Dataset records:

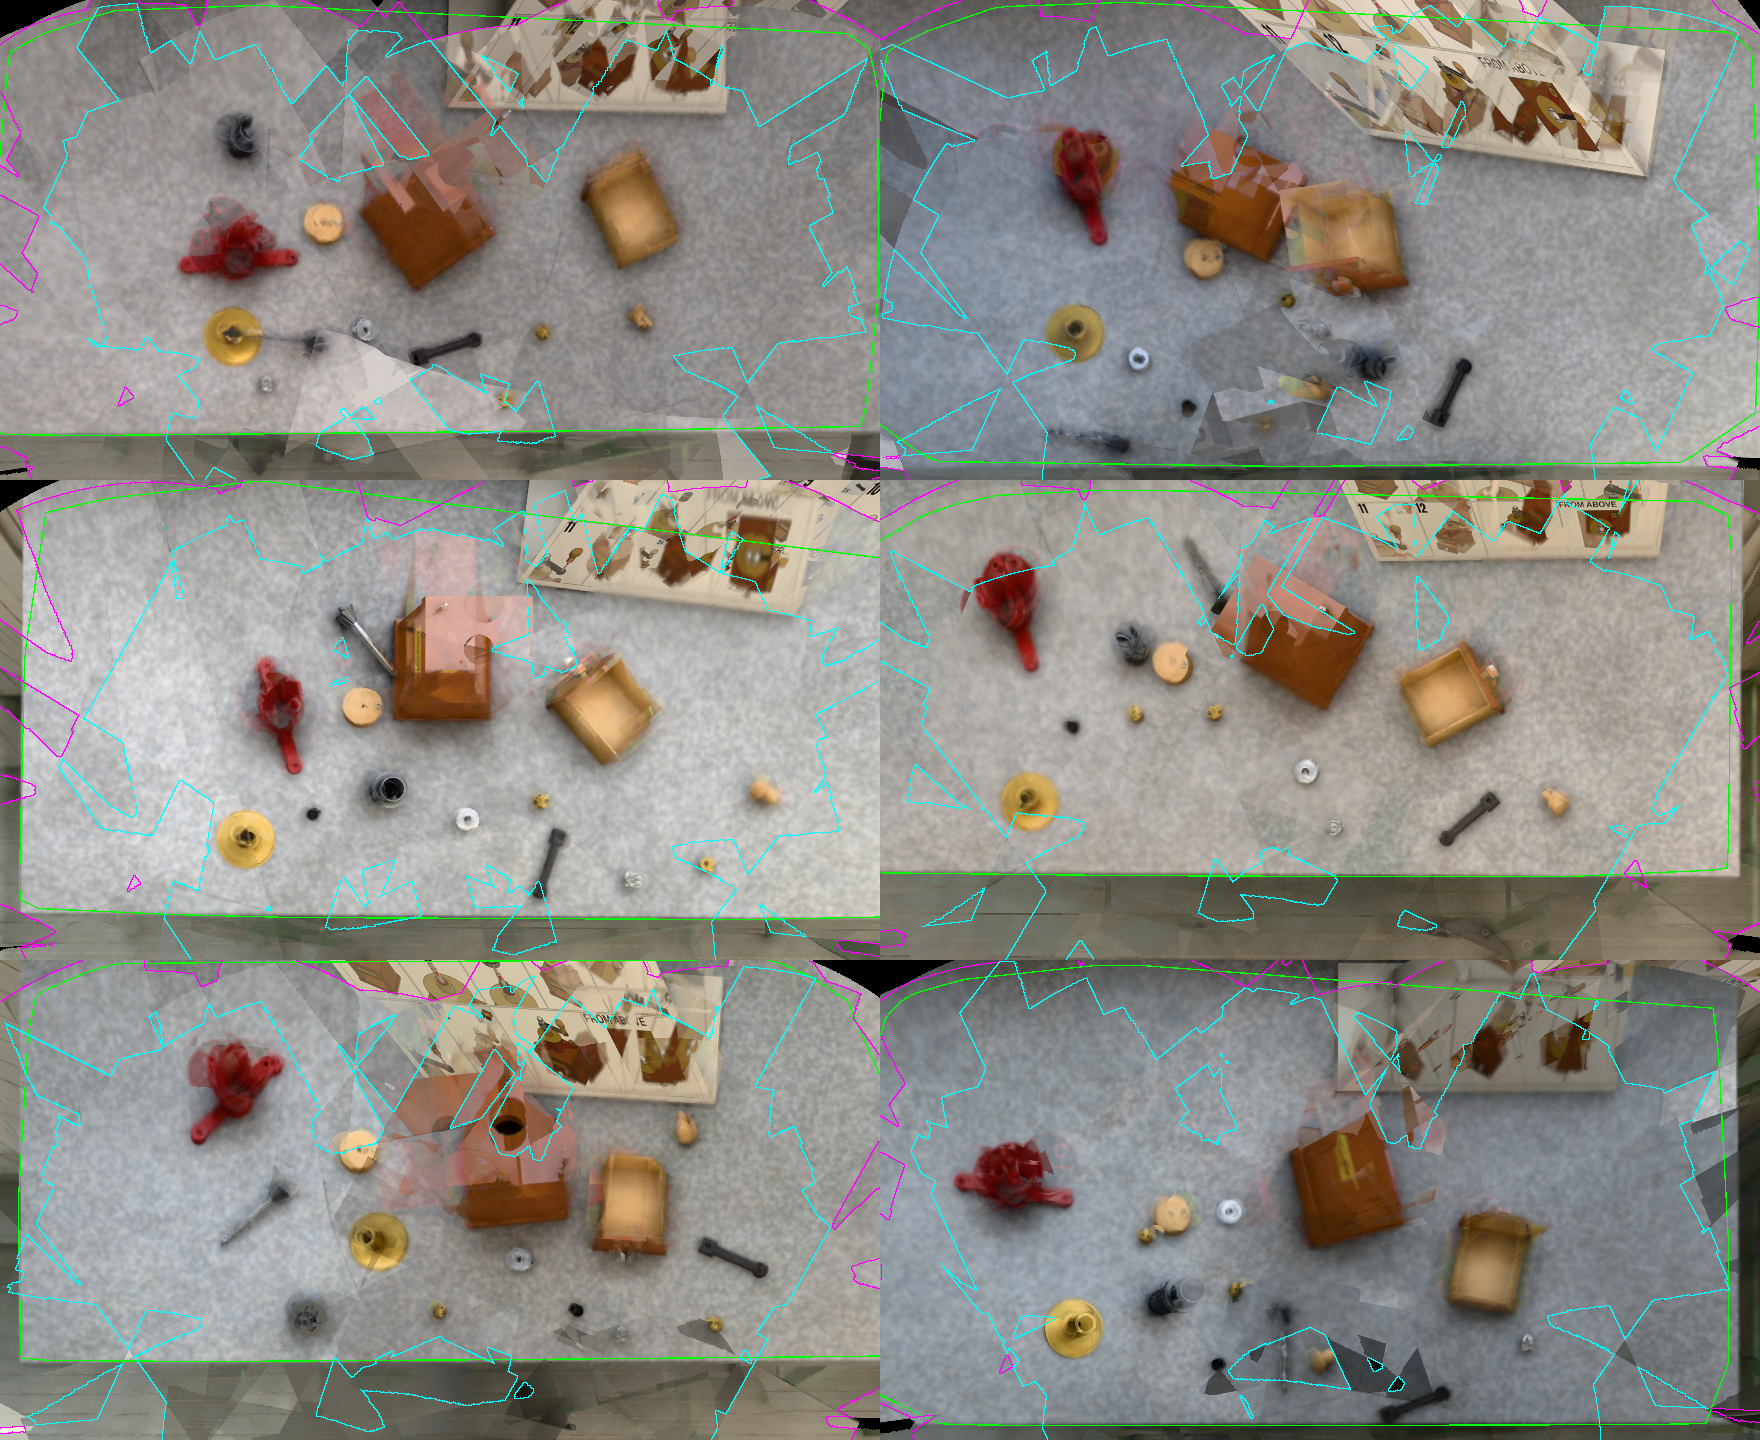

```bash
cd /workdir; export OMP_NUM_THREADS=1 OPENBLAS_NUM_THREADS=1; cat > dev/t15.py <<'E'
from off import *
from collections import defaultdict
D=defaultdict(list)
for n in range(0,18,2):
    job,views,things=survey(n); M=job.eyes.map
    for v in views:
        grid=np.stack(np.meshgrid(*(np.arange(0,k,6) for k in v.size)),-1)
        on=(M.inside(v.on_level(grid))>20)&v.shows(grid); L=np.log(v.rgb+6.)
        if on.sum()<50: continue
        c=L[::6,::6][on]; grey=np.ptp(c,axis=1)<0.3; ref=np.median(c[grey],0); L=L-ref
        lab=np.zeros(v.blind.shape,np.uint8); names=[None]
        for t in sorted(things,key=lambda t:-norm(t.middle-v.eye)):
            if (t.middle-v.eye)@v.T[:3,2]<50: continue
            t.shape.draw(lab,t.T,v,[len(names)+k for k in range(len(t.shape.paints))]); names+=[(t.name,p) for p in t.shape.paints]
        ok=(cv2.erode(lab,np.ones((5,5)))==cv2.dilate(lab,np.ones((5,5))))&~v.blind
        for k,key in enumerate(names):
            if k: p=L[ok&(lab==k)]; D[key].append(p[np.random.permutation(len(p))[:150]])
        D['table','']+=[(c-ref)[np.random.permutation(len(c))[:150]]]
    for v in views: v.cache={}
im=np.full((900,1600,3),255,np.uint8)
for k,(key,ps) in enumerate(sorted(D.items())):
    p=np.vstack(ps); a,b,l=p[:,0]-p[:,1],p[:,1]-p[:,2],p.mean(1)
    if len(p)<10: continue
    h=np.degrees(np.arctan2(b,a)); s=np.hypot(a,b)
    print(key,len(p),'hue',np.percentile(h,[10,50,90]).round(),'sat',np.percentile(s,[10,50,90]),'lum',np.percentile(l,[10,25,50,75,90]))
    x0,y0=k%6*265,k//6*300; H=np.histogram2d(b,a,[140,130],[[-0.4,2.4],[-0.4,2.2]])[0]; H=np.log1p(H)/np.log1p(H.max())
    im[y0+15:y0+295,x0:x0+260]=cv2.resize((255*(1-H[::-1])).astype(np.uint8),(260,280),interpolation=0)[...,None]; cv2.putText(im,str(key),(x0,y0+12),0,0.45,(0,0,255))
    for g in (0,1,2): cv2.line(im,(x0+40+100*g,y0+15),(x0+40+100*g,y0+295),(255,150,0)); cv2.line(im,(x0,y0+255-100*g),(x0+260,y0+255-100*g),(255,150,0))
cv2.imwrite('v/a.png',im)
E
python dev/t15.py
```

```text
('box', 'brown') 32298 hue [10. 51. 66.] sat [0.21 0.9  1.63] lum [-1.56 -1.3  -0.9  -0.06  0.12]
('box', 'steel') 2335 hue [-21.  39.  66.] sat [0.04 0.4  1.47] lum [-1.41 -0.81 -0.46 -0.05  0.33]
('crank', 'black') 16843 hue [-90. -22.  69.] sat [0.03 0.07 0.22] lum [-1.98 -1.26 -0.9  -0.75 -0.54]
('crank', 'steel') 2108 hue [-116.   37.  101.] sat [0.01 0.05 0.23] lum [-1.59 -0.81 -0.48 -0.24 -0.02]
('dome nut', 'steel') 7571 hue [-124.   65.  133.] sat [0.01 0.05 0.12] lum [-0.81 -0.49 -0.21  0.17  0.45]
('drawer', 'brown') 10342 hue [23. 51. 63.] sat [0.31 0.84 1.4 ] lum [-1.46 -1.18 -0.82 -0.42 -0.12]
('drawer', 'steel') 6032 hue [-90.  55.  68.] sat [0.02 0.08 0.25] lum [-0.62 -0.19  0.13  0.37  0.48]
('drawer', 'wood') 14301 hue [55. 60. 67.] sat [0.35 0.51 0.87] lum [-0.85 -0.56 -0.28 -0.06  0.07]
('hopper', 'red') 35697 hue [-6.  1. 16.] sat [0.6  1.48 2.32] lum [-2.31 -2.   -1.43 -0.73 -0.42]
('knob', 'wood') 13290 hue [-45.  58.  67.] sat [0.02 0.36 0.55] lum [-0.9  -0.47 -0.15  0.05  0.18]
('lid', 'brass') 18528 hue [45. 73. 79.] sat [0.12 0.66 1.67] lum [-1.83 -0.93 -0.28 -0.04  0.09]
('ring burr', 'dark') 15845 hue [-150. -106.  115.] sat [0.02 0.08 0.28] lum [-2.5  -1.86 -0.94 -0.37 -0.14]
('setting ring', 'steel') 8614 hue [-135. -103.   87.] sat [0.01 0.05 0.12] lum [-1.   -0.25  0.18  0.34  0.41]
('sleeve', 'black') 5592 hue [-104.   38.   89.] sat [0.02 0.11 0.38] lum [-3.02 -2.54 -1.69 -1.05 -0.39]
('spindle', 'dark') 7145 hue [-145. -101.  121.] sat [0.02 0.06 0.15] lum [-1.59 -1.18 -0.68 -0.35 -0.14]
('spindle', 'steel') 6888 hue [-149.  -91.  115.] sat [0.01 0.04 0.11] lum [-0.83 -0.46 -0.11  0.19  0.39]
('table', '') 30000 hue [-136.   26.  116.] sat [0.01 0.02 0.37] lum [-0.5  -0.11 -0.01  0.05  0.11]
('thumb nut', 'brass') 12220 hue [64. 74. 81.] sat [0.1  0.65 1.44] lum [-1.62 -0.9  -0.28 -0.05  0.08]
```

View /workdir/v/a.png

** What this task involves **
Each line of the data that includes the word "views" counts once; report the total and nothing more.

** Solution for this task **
3